The Big Lie

NRA President James Porter writes about “the big lie” that Democrats told the American people with regard to “assault weapons”. The NY Times, one of the organizations that helped to spread that lie, published “The Assault Weapon Myth” by Lois Beckett that goes into detail about how the 1994 “assault weapon” ban was built on lies.

In her September 14, 2014, analysis, Lois Beckett of ProPublica accurately dissects what I would prefer to call a serial lie that led to the passage of U.S. Sen. Dianne Feinstein’s and (then) U.S. Rep. Chuck Shumer’s 1994 “assault weapons” ban.
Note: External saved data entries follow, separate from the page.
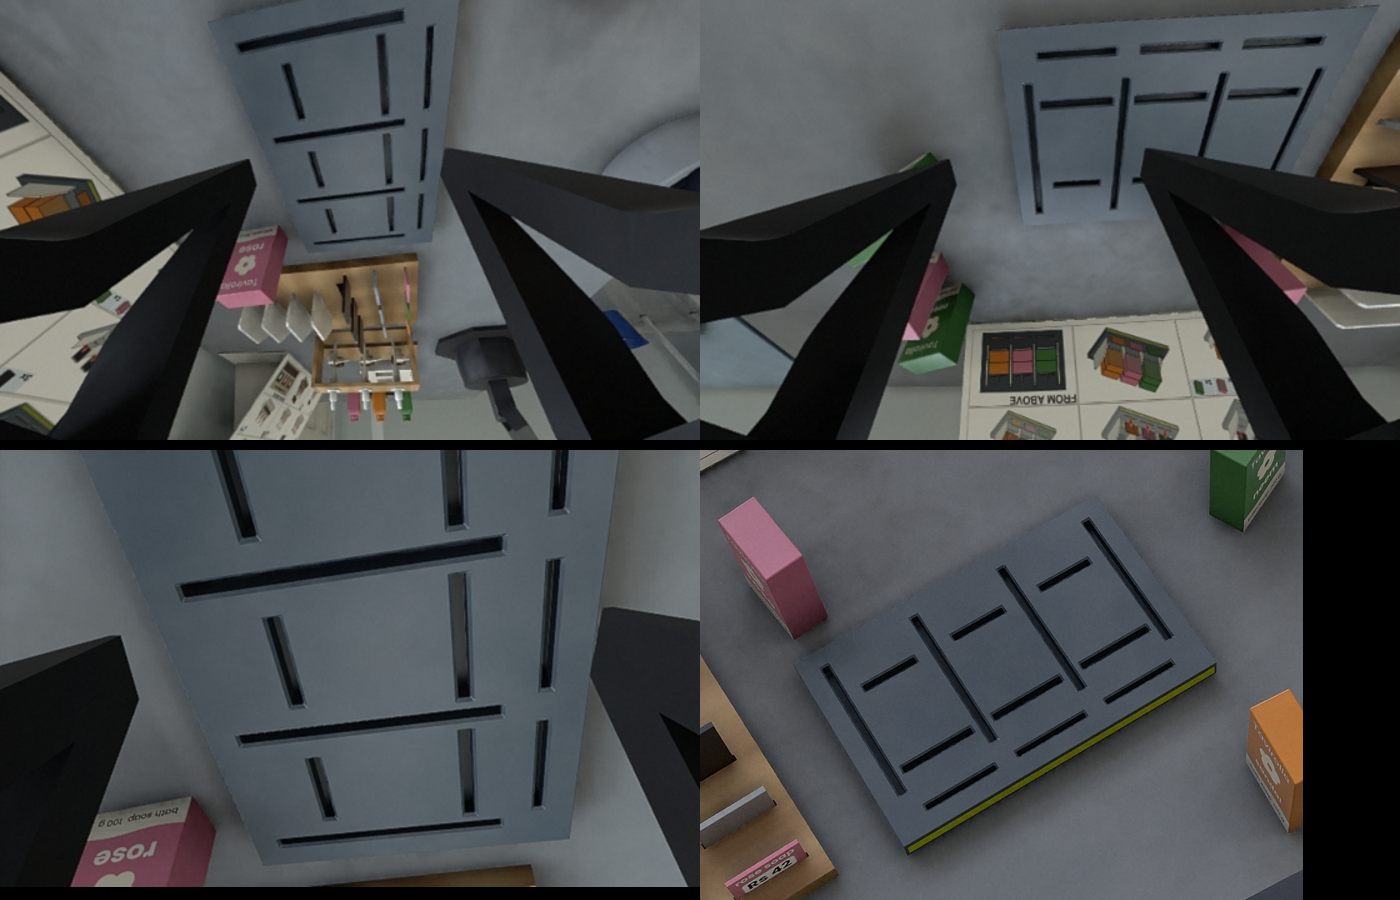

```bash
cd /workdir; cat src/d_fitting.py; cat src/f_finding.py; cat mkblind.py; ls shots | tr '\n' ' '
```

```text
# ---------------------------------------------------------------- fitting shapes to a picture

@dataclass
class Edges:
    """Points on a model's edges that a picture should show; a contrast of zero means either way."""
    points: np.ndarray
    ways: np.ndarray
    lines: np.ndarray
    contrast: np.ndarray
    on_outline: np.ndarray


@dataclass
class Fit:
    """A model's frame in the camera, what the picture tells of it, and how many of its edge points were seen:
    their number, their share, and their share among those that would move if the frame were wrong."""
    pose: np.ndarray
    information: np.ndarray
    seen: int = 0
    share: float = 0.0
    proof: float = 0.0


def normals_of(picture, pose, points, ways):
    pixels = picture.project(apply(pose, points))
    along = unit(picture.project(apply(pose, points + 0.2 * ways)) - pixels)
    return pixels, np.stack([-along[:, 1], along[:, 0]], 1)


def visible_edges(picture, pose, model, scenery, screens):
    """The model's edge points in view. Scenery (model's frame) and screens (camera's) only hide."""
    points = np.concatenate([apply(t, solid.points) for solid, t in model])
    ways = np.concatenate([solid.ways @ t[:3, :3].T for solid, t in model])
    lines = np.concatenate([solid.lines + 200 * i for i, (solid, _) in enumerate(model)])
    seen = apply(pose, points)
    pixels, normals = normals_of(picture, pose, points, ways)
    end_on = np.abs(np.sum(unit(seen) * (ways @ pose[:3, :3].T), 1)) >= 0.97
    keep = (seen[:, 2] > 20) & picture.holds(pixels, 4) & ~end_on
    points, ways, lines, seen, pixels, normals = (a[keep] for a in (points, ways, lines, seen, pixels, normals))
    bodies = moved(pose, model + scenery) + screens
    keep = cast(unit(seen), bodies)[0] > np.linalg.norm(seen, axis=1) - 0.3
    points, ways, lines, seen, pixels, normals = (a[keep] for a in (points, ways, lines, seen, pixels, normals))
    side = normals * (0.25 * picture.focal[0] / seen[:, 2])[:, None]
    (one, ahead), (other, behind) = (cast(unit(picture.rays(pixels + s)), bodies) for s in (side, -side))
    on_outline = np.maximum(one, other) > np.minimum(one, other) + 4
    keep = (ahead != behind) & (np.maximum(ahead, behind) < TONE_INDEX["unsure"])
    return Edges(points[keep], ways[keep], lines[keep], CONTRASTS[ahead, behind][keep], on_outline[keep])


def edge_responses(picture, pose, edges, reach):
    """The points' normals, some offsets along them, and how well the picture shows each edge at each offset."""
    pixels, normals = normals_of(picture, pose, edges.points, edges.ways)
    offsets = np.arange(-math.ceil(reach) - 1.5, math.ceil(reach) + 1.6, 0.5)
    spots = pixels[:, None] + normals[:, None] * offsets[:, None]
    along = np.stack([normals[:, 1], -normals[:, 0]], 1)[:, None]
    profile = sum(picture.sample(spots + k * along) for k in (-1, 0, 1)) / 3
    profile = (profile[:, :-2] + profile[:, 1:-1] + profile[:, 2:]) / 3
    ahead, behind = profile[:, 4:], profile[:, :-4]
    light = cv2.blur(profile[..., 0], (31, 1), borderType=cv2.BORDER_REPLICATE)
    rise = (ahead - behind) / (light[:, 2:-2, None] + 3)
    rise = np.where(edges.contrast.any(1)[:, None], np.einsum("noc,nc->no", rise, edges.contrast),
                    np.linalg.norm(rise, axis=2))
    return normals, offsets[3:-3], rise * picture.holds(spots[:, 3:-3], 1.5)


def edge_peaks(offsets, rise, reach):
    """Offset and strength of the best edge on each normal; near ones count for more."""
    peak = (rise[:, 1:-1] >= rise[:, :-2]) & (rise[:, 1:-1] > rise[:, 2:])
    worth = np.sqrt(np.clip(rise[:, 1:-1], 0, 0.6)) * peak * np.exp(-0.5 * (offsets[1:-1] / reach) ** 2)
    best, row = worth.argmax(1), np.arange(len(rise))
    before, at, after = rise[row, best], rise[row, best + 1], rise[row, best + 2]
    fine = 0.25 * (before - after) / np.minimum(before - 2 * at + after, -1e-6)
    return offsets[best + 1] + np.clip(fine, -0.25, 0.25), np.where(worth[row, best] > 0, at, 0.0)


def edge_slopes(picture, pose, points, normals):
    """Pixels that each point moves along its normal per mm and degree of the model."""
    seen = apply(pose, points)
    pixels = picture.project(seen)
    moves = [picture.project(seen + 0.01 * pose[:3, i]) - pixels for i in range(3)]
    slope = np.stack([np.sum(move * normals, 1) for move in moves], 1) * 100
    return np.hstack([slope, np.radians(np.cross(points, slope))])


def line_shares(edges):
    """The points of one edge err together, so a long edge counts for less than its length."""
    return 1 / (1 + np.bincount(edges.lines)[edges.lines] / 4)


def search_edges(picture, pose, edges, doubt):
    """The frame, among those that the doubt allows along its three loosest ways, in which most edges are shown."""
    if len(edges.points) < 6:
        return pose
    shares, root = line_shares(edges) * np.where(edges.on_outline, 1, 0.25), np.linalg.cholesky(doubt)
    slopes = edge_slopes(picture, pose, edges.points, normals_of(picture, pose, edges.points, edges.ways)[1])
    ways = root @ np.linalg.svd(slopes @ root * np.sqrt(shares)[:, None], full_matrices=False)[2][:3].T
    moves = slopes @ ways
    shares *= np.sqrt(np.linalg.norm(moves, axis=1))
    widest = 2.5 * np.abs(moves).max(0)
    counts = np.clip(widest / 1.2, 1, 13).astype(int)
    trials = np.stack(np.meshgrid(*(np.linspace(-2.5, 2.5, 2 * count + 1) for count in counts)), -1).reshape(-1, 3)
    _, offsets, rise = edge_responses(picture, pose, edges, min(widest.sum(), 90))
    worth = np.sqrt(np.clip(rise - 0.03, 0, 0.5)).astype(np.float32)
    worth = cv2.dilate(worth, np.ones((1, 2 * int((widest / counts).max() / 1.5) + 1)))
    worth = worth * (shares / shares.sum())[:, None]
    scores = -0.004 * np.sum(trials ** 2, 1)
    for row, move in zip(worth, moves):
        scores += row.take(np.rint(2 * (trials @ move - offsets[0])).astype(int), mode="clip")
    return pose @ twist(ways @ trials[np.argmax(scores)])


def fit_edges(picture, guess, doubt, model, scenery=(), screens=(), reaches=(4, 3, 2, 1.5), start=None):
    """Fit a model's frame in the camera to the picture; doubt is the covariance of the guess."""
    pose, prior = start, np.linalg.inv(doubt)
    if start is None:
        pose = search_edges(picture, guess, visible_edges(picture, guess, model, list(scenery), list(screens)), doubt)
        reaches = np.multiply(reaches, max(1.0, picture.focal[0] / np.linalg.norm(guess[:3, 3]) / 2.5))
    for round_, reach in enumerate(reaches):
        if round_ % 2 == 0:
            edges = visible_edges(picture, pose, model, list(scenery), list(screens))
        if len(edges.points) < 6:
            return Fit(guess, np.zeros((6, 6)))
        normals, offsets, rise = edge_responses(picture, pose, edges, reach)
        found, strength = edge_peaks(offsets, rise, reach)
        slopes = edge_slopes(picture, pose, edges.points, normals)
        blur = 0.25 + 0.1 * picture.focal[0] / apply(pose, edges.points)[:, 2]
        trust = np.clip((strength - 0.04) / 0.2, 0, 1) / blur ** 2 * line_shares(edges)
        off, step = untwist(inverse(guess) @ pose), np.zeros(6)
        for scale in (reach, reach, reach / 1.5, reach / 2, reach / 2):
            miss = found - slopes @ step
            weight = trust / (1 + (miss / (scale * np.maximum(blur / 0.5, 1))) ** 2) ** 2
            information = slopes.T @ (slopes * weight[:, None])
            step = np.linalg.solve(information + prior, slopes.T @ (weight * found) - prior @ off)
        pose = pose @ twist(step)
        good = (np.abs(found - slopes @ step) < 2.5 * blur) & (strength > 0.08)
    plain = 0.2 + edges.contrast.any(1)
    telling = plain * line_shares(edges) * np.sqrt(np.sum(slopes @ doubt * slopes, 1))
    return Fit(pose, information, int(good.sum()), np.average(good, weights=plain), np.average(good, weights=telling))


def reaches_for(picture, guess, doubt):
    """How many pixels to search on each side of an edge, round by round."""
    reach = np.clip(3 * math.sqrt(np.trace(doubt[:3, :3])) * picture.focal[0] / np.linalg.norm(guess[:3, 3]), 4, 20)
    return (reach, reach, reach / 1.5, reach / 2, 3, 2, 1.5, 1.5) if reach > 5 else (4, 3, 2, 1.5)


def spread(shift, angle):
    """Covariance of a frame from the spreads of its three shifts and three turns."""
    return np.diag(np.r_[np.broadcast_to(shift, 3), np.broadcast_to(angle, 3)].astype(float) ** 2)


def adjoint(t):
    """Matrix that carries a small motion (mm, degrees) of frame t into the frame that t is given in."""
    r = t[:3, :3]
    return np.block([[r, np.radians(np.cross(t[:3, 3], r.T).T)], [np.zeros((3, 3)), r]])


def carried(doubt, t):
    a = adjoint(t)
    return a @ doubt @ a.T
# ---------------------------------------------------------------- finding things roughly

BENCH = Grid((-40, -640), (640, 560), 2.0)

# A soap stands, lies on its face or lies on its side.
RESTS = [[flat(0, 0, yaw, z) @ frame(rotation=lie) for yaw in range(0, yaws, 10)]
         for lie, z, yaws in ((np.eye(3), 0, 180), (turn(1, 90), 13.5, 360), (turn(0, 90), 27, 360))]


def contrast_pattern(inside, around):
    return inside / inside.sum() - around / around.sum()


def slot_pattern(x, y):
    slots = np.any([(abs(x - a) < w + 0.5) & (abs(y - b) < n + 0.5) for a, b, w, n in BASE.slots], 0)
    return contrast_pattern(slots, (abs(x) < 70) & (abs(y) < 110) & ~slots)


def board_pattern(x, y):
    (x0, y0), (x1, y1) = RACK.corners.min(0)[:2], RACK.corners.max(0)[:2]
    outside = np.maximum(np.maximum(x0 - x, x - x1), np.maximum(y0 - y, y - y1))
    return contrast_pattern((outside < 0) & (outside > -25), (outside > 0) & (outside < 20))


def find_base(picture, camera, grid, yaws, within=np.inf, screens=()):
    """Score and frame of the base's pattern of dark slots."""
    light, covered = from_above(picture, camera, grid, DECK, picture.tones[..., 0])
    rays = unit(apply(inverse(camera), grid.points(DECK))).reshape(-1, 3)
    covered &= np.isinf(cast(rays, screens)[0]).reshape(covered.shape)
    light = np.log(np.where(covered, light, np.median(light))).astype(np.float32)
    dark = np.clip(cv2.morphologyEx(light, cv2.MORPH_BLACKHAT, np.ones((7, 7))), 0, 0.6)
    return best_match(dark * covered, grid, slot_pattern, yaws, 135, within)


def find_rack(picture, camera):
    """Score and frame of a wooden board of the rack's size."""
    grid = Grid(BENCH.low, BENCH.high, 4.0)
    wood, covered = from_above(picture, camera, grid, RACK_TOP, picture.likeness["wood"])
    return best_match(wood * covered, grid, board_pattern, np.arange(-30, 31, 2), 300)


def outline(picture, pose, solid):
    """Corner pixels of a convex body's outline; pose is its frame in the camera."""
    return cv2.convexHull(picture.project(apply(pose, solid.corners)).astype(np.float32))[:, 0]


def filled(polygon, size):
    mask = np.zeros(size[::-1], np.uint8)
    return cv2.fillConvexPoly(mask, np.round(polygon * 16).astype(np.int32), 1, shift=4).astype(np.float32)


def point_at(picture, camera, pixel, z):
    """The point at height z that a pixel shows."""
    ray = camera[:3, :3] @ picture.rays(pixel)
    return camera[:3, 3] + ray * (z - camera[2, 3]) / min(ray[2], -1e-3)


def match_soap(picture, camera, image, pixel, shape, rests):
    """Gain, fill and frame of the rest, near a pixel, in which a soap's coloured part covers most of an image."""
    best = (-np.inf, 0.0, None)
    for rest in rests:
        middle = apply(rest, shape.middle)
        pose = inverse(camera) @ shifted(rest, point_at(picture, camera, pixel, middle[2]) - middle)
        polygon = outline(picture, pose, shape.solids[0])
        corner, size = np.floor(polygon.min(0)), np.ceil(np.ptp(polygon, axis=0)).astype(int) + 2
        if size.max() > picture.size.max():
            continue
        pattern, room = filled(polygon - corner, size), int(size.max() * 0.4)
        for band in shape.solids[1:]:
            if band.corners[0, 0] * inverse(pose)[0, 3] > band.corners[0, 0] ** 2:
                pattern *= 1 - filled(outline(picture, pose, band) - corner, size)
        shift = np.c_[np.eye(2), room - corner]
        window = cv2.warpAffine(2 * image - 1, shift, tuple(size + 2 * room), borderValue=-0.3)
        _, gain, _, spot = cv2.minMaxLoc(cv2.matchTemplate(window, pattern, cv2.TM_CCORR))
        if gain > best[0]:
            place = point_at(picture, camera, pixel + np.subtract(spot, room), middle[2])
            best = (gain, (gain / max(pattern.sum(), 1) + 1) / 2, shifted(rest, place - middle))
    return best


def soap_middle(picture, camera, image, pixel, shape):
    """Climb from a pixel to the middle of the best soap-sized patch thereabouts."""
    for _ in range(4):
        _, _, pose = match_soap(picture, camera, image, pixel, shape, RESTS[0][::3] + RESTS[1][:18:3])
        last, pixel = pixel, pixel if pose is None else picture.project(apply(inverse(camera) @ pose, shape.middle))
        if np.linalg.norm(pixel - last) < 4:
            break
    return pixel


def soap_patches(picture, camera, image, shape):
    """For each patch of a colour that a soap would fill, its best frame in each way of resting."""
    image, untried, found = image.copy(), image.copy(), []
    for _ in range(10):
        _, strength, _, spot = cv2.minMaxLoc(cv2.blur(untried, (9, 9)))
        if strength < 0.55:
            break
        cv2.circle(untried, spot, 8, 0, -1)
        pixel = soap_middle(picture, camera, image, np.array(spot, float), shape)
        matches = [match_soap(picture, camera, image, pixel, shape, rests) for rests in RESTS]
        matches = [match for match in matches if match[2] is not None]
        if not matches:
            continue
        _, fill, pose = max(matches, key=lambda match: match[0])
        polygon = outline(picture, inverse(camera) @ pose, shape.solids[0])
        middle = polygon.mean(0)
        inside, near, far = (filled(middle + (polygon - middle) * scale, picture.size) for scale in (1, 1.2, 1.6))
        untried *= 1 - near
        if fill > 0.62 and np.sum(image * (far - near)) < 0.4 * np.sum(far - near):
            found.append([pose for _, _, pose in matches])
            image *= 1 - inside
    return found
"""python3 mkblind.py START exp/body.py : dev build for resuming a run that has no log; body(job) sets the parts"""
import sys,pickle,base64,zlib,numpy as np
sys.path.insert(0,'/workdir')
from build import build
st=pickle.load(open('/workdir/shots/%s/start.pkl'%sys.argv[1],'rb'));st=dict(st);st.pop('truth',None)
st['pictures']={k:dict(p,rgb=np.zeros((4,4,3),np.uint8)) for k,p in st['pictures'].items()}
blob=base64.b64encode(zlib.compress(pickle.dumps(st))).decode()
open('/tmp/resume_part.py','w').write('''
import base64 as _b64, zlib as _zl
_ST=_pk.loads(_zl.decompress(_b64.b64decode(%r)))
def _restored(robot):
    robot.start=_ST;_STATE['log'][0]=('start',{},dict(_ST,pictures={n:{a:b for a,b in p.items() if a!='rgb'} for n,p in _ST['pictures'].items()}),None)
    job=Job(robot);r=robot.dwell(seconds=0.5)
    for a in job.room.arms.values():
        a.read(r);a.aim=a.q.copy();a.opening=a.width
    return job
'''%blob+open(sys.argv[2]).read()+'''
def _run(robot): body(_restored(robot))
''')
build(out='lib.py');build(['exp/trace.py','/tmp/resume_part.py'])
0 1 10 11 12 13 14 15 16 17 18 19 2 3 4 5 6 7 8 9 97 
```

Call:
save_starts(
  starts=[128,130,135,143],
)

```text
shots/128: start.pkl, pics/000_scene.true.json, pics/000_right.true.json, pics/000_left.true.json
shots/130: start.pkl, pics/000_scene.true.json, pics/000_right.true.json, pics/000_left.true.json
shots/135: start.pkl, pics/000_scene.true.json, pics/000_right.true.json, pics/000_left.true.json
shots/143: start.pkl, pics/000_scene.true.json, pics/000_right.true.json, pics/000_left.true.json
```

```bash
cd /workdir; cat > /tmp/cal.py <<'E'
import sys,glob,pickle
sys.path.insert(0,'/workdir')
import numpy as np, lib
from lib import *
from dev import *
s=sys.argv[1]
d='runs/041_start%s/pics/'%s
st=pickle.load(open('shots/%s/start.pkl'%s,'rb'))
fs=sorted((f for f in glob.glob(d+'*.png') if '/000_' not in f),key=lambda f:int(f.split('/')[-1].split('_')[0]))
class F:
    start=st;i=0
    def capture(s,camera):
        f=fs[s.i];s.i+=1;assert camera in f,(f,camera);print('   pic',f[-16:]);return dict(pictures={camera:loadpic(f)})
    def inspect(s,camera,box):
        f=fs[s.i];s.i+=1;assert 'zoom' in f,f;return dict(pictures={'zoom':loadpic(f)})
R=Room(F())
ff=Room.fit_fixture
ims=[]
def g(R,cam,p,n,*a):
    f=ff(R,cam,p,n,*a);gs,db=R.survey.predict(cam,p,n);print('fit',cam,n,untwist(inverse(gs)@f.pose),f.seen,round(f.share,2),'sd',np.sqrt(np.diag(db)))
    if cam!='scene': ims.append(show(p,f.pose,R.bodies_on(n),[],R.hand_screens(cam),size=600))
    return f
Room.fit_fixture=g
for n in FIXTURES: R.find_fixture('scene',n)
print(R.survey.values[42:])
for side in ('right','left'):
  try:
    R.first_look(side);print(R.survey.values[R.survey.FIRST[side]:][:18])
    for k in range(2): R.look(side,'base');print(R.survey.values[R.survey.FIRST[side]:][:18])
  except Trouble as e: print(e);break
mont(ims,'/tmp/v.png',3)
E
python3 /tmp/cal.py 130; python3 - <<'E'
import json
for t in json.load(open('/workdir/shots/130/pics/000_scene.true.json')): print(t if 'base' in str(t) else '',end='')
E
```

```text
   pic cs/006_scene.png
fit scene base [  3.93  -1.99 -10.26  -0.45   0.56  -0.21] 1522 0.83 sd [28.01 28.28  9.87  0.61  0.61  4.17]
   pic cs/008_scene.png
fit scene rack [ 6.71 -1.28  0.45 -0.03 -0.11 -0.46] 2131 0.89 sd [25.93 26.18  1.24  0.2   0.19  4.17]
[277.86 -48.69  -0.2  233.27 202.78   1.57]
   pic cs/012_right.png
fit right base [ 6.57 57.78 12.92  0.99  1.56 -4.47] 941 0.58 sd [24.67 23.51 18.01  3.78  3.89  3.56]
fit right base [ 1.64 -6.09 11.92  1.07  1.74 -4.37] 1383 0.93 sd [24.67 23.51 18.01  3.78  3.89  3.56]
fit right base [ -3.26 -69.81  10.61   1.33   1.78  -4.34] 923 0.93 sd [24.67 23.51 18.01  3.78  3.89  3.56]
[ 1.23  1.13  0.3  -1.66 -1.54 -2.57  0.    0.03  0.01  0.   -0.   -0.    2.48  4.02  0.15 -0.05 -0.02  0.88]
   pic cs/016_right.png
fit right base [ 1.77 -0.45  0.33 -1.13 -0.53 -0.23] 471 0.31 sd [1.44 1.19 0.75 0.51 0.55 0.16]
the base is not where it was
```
It was, says Beckett, purely political fiction, or as she put it, “… Democrats created and then banned a category of guns they called ‘assault weapons.’” These firearms, she writes “were presented by the media as the gun of choice for drug dealers and criminals and which many in law enforcement wanted to get off the streets.”

None of that was true then, nor is it true today.

And now the anti-freedom crowd wants to walk away from this disaster  in search of greener pastures. (“Universal” background checks are their new schtick.) Their attempts to con the public into banning a class of firearms that were never a threat to safety failed in two ways. First, the ban was never popular. The groundswell of support they expected for their side of the argument never materialized. Second, and perhaps worse, the ban made a relatively uncommon class of firearms wildy popular. The AR-15 is now “America’s Gun” in a way that it never was before.